How to Increase Brand Awareness through Partnership

Derrick Lin

Global

Written by Rick Aguilar, a freelance writer and an avid healthy life style activist. He lives in Los Angeles, California.

Brand awareness is no easy feat, which is just one reason why companies spend so much money on professional packaging designs. For starters, branding alone doesn’t guarantee brand awareness. You can allocate millions of dollars to custom logos and tag lines and color schemes, only to find that your efforts slip completely under the radar, generating no real connection with the general public. Sure, we would all love to be the next Coca-Cola, whose design is synonymous with refreshment, but few businesses are so fortunate. If you want to increase your own brand awareness, you need to get creative. Here is one powerful tool you may not have considered: business partnerships.

Business Partnerships – The Key to Brand Awareness

Unless you have been living in a cave for the last two decades, you have undoubtedly heard of Pixar Animation Studios. Responsible for such legendary animated epics as Toy Story, Monsters Inc., and Wall-E, Pixar is a real force to be reckoned with in Hollywood. Pixar has been around since 1979, but you probably didn’t know anything about the company until 1995. Why? Because that’s when they began releasing feature films with Walt Disney Studios. That business partnership shot Pixar into the stratosphere, after the company had spent years struggling to stay afloat. Now Pixar is a household name.

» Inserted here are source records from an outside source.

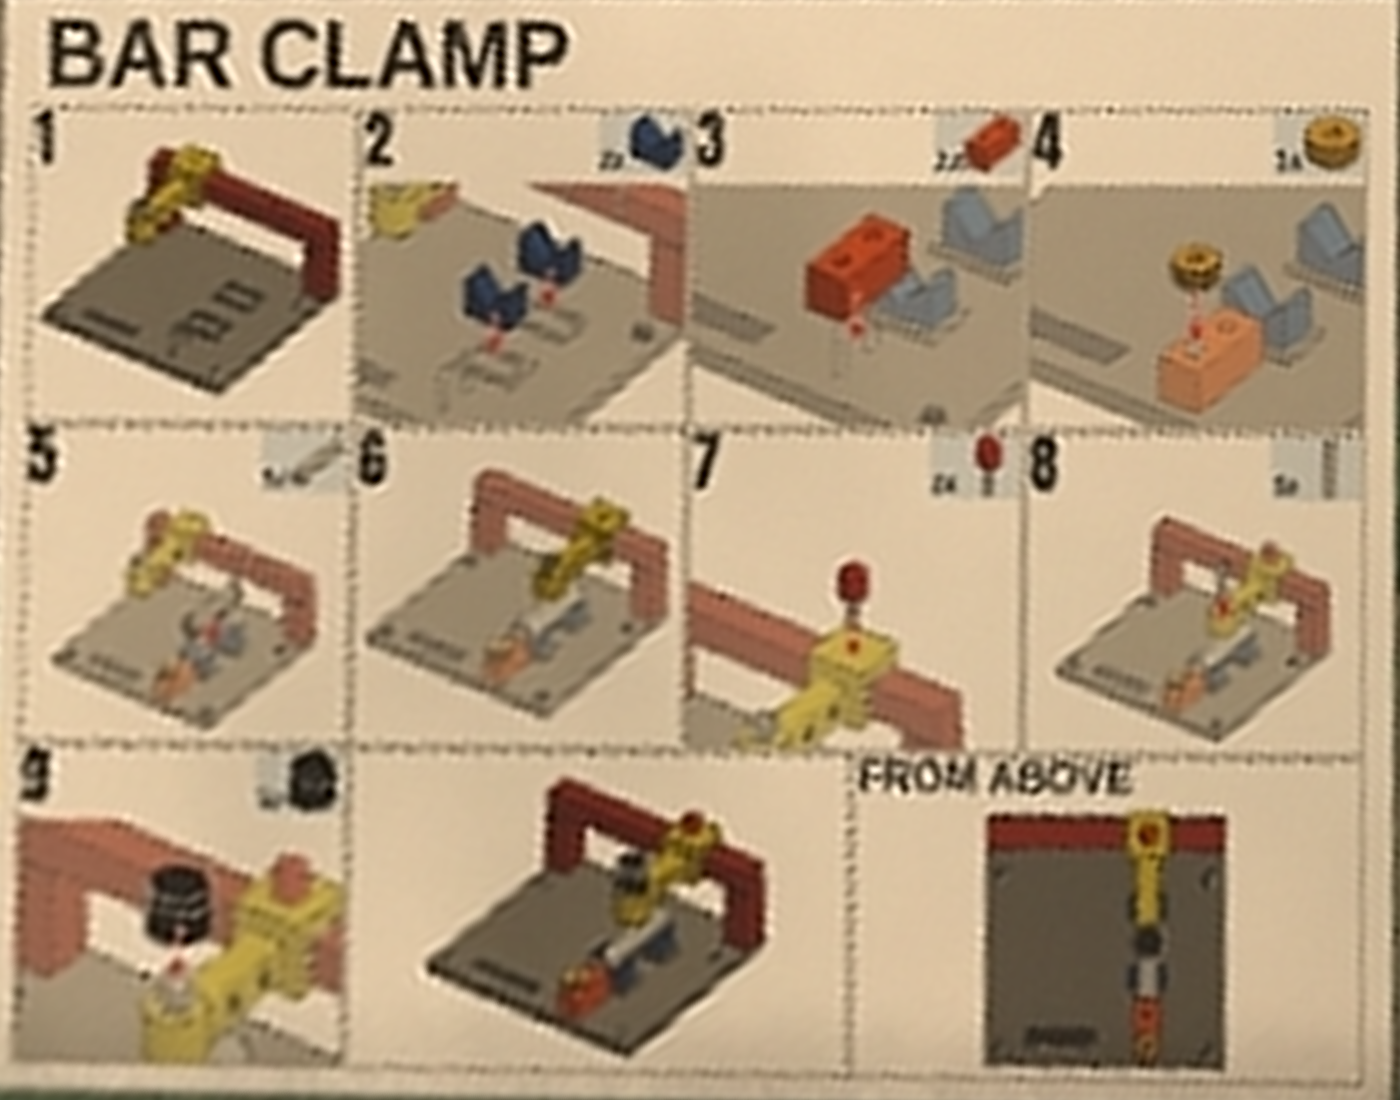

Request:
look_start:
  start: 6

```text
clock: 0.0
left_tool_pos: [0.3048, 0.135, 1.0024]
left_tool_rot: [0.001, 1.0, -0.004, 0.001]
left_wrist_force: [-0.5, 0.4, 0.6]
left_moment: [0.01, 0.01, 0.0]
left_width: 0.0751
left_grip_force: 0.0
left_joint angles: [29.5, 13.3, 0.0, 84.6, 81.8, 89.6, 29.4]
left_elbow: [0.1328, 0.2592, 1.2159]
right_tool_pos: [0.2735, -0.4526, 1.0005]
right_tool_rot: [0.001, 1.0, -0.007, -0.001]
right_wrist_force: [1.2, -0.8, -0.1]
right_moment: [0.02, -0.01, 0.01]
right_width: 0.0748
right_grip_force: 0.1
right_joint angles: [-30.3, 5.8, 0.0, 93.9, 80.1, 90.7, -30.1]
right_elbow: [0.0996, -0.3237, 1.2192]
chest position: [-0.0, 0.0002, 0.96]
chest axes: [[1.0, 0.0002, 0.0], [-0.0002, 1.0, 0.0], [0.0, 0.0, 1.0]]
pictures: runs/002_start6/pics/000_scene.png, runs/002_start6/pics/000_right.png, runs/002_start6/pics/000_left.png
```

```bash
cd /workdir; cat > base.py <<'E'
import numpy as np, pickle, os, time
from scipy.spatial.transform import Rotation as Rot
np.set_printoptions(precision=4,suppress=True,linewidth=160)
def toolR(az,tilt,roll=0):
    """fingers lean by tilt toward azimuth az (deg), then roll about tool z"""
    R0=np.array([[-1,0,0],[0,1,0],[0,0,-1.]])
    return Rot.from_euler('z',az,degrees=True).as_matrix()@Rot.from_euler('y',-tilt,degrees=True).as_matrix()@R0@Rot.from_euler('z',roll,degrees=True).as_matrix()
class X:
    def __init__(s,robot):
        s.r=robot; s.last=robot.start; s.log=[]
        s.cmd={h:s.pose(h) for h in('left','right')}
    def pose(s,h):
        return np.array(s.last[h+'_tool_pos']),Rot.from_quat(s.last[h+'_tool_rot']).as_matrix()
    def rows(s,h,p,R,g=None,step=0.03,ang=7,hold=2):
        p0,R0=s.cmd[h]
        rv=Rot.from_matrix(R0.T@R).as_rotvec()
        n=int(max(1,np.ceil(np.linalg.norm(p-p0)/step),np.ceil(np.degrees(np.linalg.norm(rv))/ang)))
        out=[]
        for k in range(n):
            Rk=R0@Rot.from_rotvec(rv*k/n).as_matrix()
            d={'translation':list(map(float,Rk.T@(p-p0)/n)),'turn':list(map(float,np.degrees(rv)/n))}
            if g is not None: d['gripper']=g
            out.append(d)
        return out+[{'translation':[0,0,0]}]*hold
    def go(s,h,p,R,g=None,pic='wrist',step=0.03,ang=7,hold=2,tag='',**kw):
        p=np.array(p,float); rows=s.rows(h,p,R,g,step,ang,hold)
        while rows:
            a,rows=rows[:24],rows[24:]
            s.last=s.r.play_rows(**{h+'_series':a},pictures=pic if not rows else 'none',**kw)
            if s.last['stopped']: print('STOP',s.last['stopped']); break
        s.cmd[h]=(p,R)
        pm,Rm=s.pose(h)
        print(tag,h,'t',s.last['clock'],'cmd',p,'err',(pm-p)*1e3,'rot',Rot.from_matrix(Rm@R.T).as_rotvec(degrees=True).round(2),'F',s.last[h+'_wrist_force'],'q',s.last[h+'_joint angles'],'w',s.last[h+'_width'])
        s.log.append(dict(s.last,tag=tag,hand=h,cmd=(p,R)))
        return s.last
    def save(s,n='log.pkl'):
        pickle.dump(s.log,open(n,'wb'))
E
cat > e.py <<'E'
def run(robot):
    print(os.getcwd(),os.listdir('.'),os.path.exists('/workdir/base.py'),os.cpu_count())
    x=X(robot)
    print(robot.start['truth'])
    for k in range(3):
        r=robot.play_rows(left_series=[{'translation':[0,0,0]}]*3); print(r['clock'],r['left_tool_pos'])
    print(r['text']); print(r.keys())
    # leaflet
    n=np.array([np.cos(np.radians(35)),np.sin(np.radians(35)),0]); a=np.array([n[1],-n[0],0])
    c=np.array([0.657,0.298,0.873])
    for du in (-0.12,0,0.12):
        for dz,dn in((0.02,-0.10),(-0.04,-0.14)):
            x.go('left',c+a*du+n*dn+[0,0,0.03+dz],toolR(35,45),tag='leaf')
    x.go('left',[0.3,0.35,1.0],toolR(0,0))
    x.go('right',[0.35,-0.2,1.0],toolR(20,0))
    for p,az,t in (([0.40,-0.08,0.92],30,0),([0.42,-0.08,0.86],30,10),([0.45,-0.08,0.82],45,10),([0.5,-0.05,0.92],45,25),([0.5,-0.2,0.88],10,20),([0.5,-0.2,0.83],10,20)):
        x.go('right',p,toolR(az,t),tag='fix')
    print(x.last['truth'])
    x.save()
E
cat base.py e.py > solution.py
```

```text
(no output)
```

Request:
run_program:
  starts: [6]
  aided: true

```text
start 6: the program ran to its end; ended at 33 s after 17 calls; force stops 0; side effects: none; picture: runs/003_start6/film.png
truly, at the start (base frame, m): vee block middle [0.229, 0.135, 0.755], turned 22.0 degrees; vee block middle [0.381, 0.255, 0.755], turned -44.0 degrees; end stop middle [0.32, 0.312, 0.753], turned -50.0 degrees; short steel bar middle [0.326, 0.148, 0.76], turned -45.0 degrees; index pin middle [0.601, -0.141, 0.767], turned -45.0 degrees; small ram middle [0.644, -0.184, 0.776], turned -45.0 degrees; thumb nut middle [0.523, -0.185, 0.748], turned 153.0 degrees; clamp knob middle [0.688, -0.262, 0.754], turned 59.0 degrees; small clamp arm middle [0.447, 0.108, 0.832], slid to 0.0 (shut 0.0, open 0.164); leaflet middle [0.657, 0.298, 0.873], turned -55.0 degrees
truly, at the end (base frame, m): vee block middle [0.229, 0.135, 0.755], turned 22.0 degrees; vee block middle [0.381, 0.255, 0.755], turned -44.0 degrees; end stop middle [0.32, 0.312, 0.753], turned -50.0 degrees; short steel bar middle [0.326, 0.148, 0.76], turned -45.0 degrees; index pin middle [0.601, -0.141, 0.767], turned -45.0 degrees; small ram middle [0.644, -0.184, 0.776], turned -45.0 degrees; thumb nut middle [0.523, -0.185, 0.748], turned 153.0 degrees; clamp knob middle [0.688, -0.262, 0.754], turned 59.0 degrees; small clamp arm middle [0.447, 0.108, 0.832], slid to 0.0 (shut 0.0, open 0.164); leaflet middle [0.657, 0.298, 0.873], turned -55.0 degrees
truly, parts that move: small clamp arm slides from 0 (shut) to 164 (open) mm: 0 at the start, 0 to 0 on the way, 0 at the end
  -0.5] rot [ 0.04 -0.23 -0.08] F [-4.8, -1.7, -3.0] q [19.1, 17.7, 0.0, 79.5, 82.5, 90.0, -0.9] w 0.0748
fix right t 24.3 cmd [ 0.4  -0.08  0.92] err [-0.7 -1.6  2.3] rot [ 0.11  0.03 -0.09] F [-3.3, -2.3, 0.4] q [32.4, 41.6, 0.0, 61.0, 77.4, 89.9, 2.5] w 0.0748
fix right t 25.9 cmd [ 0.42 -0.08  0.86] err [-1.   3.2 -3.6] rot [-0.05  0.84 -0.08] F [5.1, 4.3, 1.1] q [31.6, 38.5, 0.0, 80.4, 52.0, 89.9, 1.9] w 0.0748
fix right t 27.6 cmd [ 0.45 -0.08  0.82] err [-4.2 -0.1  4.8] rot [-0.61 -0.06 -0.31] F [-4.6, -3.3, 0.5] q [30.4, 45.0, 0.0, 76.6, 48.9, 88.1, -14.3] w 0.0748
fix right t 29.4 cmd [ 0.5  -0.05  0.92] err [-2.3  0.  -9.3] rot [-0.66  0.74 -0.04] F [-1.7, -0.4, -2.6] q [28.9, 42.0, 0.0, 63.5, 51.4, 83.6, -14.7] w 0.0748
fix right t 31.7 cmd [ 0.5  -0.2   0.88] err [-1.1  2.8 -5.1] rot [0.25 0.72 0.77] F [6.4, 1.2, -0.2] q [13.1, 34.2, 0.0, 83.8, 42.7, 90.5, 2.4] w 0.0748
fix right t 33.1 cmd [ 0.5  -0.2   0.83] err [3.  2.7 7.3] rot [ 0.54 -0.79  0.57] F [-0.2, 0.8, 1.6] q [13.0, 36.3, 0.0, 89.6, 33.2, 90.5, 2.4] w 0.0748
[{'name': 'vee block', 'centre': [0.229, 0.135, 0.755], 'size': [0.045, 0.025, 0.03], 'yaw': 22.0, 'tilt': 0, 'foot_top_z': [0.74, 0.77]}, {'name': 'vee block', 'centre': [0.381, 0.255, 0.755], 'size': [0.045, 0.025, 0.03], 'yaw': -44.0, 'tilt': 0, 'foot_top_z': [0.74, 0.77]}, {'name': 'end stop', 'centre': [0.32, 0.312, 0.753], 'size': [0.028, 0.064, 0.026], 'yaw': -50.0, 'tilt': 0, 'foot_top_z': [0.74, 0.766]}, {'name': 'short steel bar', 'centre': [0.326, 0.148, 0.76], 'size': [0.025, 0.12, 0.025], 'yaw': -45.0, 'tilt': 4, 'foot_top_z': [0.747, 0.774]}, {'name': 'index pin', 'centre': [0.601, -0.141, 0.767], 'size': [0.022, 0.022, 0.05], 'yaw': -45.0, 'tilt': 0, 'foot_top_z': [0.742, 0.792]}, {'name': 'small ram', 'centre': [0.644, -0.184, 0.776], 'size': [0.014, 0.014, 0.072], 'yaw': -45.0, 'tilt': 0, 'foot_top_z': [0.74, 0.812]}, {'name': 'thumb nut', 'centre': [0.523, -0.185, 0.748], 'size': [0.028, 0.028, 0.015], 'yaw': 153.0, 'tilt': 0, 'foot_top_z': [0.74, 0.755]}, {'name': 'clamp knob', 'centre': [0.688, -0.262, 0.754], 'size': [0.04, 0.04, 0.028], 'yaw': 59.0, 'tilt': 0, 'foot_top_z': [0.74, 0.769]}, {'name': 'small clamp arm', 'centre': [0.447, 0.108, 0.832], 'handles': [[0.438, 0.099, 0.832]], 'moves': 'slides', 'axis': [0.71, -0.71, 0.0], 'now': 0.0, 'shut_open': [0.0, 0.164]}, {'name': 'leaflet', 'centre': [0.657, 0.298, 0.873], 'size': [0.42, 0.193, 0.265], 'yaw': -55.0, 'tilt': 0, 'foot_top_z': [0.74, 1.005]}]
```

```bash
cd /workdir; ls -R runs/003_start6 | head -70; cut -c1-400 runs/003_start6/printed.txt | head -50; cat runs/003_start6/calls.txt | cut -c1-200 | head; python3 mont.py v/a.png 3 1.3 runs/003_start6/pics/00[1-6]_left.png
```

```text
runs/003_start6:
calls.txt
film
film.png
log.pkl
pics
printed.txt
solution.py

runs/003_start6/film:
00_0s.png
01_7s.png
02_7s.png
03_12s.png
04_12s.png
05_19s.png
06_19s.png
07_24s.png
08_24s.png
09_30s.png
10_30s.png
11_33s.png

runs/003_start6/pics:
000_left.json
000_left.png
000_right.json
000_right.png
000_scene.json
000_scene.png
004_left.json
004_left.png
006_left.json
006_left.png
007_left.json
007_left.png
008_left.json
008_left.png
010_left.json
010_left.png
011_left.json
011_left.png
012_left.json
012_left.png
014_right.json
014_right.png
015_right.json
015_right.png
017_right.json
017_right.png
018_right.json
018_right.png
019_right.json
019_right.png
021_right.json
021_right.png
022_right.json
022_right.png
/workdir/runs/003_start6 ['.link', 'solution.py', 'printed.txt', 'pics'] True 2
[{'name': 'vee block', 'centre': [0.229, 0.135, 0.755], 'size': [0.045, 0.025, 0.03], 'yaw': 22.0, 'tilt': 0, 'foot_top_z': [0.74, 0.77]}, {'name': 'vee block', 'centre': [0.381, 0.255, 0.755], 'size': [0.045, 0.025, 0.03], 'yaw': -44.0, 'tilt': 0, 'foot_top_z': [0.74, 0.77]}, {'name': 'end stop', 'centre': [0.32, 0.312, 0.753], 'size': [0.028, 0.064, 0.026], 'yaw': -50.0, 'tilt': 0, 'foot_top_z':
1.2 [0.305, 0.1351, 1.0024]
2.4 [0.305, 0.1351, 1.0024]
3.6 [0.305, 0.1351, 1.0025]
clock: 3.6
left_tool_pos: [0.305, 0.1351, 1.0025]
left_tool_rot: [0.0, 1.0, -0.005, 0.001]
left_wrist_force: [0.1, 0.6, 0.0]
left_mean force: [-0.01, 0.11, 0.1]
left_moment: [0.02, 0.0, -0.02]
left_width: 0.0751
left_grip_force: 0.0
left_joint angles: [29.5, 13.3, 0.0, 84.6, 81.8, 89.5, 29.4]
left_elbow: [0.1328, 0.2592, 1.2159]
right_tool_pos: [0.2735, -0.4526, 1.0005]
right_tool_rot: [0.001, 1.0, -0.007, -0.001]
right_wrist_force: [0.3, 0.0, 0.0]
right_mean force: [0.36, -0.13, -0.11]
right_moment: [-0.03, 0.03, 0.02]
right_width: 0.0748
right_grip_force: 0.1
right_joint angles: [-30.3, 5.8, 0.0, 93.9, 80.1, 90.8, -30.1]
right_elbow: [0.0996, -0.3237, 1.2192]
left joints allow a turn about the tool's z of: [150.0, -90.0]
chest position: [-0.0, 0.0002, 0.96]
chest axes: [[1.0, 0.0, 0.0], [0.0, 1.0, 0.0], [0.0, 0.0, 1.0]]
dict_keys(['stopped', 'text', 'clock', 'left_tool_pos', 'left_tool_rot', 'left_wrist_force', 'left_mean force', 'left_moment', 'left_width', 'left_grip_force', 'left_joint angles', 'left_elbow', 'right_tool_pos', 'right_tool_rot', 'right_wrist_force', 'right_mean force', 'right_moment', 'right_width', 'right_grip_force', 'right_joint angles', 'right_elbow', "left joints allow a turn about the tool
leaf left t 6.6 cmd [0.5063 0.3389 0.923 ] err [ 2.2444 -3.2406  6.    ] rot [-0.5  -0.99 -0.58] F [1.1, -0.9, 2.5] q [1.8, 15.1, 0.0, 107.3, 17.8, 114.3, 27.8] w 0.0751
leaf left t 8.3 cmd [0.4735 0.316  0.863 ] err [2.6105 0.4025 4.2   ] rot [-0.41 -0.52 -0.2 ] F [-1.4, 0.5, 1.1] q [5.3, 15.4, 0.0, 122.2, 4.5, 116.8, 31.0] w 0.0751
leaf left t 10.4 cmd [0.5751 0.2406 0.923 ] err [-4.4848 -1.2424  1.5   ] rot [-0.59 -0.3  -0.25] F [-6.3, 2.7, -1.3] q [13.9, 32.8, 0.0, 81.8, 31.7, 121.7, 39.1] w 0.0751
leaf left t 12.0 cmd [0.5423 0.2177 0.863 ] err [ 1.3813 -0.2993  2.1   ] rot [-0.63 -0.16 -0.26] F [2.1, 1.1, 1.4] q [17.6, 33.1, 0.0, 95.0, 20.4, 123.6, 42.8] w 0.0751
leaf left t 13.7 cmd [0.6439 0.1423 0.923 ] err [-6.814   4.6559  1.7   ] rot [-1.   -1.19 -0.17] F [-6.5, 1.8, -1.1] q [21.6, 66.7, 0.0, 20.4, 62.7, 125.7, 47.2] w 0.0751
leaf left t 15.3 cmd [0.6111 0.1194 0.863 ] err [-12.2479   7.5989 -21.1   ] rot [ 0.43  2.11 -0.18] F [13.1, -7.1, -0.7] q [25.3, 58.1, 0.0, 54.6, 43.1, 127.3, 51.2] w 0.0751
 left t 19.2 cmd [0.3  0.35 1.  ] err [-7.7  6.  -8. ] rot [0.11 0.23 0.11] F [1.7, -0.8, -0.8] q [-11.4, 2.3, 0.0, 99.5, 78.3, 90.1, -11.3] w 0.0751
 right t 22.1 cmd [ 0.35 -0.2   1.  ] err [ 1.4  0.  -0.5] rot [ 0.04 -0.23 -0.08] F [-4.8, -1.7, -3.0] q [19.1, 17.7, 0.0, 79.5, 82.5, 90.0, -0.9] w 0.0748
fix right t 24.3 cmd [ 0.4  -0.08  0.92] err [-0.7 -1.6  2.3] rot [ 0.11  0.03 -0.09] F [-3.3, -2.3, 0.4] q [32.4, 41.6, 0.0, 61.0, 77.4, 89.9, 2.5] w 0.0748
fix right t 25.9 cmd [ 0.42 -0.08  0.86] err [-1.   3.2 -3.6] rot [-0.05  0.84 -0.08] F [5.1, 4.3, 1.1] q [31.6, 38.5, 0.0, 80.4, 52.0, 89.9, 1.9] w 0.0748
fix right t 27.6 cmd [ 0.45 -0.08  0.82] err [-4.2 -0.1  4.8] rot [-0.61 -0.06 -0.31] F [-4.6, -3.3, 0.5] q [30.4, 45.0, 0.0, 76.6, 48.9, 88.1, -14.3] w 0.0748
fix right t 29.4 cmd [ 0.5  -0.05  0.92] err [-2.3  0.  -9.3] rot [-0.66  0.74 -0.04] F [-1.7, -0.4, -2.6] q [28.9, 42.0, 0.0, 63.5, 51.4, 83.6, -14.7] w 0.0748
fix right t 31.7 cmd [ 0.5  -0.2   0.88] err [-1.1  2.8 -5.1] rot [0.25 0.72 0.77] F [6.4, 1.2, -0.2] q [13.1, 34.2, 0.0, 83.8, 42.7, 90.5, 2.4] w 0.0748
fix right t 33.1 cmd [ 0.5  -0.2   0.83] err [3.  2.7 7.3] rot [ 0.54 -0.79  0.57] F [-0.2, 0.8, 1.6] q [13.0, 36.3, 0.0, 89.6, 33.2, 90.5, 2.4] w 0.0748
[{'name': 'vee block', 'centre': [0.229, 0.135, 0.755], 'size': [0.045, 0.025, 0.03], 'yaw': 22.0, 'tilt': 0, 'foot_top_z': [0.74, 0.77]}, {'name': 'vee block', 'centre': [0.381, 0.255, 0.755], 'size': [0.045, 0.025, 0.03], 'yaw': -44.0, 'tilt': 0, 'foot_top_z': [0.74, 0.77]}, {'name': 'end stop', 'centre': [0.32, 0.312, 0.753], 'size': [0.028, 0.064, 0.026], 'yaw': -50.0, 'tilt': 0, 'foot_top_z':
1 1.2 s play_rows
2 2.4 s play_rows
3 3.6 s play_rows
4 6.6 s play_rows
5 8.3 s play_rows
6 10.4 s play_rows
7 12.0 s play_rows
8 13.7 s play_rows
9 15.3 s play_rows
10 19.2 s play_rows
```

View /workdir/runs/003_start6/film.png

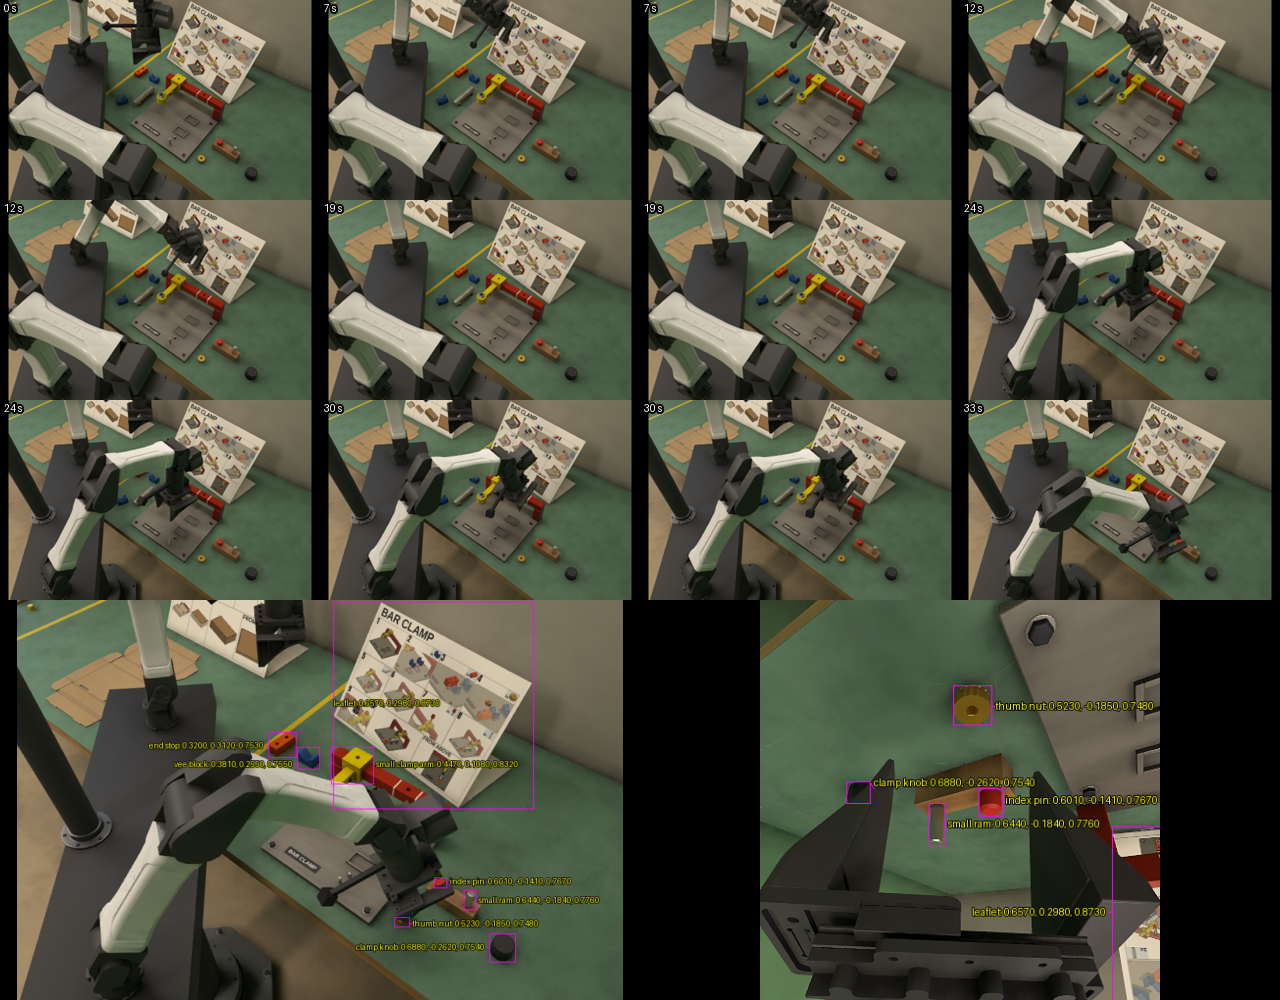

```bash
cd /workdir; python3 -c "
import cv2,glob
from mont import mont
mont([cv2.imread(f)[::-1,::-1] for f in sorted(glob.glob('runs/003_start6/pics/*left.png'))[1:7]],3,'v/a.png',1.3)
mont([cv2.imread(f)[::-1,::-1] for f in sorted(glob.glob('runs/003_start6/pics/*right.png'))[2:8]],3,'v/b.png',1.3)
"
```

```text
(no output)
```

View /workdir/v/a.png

Forging Your Own Business Partnerships

By partnering with other established businesses, you can raise your own public profile and show consumers what you’re truly made of. You need to find businesses that appeal to the same audience with which you want to connect, and you need to offer something that fulfills a specific need of that audience.

Let’s just use packaging as an example. If you run a design firm that specializes in product packaging, you have a world of potential partners at your fingertips. Quality packaging catches the eye of consumers, and you have the skills to help businesses achieve just that effect. I mean, would you be excited about an orange juice bottle that simply featured the words “Orange Juice” against a plain brown background? Not a chance.

At A Hundred Monkeys branding agency, we have long witnessed the power of business partnerships on a variety of fronts, and we commonly work with our clients to find the kinds of partnerships that mutually benefit all involved parties.

Finding Partners

So maybe you’re thinking, “This all sounds great in theory, but I can’t just barge into the Coca-Cola headquarters and ask for a partnership.” This is probably true, but the key to establishing partnerships is to emphasize what you have to offer. Don’t focus on how the partnership benefits you (even if that’s the end goal); instead, reach out to complementary—but not competing—businesses, and emphasize how a partnership would benefit their own interests.

To refer back to our previous example, let’s say you specialize in product packaging designs. You can emphasize how your own skills will benefit the branding interests of your potential partners. They in turn will promote your own business and provide you with a wealth of exposure. This is just one very simple example, but the point is to think about how your potential partners might feel persuaded to pursue a mutually beneficial agreement. By branching out with partners, you reach new consumers who would never otherwise find your product or service, and your brand awareness naturally blossoms over time. Just be patient. Brand awareness doesn’t happen overnight, and even Apple—one of the most readily recognized and successful brands of the past decade—was once the laughingstock of its industry. So never give up.